George Washington grew up near Fredericksburg, Virginia.  His father died when he was eleven years old, and an older half-brother, Lawrence, became his father-figure.  Lawrence lived in a small house on a plantation beside the Potomac River that he named Mount Vernon. One of Lawrence's friends, George William Fairfax, allowed 16-year-old George Washington to accompany him on a surveying trip to the frontier.

George was twenty years old when Lawrence died, and the widow allowed George to lease Mount Vernon. When she died, he inherited Mount Vernon. He began to improve and enlarge the plantation, and turned the four-room house into a mansion.  He made the home look like stone by covering the siding with pine blocks coated with sand and paint.  He added a cupola on the roof, and after the Revolution, added a dove of peace weathervane to its top.  He enjoyed life as a gentleman farmer, overseeing the farm operations and landscaping, and hosting friends and relatives at fox hunts and parties.

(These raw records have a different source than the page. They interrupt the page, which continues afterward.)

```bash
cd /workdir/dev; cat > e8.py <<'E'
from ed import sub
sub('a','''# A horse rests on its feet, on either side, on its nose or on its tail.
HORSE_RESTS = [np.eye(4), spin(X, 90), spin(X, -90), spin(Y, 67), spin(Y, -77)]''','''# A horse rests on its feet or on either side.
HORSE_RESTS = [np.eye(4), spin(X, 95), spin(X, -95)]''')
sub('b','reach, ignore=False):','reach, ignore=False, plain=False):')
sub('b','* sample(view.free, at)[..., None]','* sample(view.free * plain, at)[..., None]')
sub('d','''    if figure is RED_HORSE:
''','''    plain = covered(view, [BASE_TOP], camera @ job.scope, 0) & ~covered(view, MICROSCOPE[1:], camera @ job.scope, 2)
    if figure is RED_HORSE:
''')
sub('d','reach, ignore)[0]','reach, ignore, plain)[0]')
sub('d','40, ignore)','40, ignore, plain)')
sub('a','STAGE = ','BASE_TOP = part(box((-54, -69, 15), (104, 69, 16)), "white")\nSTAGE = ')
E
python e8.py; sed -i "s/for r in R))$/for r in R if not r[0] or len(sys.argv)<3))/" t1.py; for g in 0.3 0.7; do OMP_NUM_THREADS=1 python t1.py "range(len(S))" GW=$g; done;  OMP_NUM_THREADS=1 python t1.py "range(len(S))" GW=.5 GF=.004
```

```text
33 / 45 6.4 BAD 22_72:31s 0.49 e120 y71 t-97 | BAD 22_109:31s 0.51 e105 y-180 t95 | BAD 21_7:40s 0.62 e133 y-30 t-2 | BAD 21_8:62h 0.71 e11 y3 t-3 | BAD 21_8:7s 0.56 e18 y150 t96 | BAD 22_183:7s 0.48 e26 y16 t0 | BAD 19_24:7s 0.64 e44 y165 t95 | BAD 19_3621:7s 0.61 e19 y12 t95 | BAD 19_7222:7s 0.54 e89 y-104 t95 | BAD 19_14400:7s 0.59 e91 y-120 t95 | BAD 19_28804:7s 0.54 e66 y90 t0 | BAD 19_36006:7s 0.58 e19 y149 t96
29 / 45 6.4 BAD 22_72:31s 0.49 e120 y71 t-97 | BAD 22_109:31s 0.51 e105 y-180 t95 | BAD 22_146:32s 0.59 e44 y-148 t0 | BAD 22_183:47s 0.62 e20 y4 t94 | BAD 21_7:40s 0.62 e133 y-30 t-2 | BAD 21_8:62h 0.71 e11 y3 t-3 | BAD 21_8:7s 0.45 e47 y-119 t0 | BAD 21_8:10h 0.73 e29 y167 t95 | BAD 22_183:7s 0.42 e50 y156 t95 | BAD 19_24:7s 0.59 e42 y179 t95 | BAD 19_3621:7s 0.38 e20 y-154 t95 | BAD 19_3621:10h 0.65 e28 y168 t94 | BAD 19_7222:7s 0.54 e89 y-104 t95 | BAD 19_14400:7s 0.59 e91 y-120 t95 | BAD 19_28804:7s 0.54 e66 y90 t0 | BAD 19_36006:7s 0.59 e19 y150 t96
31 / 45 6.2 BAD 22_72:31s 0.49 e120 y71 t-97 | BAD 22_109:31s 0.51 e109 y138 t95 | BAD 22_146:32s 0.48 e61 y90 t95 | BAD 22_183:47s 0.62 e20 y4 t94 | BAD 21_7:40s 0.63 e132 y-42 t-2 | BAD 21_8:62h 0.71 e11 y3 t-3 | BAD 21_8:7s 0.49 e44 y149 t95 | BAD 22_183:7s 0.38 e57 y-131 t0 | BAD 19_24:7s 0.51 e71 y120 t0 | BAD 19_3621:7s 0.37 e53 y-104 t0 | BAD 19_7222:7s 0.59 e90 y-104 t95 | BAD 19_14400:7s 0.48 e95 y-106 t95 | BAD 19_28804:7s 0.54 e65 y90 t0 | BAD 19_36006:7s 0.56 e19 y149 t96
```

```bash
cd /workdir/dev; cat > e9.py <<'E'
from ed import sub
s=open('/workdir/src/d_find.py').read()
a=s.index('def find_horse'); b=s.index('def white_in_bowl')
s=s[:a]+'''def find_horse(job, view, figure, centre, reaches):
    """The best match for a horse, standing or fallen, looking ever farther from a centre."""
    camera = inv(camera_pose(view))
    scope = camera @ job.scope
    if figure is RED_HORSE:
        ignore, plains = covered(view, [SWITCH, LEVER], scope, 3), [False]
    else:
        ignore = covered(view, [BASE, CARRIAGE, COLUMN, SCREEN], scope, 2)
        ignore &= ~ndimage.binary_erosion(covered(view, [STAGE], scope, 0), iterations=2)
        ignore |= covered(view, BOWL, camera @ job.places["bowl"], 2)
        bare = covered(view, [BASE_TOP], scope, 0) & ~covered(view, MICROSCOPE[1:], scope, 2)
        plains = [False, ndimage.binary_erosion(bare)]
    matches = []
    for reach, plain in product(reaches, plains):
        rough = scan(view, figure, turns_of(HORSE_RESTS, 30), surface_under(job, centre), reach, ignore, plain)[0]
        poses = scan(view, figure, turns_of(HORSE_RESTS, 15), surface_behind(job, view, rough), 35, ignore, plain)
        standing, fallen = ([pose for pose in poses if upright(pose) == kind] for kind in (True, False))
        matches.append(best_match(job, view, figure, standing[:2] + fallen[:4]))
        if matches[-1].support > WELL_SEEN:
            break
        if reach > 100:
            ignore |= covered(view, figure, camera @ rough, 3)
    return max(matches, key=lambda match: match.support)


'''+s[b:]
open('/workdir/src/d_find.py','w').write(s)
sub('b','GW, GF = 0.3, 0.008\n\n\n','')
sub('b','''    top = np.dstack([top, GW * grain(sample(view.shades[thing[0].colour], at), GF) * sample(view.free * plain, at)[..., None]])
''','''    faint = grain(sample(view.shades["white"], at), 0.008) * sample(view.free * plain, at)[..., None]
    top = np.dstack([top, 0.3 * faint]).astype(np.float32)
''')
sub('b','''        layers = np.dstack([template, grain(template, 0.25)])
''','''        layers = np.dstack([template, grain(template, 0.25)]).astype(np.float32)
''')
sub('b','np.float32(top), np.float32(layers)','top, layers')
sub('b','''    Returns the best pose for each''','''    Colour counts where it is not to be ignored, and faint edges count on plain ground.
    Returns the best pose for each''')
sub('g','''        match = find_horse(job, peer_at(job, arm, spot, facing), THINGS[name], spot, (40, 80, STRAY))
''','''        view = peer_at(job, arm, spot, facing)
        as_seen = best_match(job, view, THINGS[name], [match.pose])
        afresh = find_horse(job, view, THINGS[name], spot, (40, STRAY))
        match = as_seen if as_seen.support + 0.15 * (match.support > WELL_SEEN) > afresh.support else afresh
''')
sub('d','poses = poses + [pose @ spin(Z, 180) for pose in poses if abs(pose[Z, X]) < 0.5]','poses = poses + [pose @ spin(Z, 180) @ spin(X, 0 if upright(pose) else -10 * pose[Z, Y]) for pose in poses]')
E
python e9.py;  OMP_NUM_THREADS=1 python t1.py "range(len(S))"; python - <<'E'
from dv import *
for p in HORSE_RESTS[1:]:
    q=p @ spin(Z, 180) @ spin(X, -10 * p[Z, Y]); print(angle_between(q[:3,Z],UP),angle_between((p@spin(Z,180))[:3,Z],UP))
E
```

Mount Vernon residence.  Note the cupola and weathervane.
Restored greenhouse at Mount Vernon
Part of the farm at Mount Vernon
Washington fought on the side of British and colonists in the French and Indian War.  In one battle in 1754, four bullets went through his coat and two horses were shot out from under him! He continued to serve as a soldier, rising to the rank of colonel.  Washington was elected to Virginia's House of Burgesses in 1765 and later joined the protests of the colonists against high taxes and abuses of power  by the British government.  He served in the First and Second Continental Congresses.

When Washington was 43, he was named commander of the Continental Army.  He demanded hard work and discipline from his soldiers, and was a respected leader and organizer.  At the beginning of the Revolutionary War, the Continental Army couldn't match the British forces, so Washington chose battles carefully, refusing to be drawn into battles that he didn't believe they should fight.  He stayed with his men throughout the war, with only ten days back at Mount Vernon.  His wife Martha often traveled to be with him, even during the difficult winter at Valley Forge.

When the Revolutionary War ended, Washington resigned from the Army.  His hope was to retire to Mount Vernon as a farmer and citizen.  He gave his resignation to the Continental Congress on December 23, 1783, in what is now the Old Senate Chamber of the Maryland State House in Annapolis.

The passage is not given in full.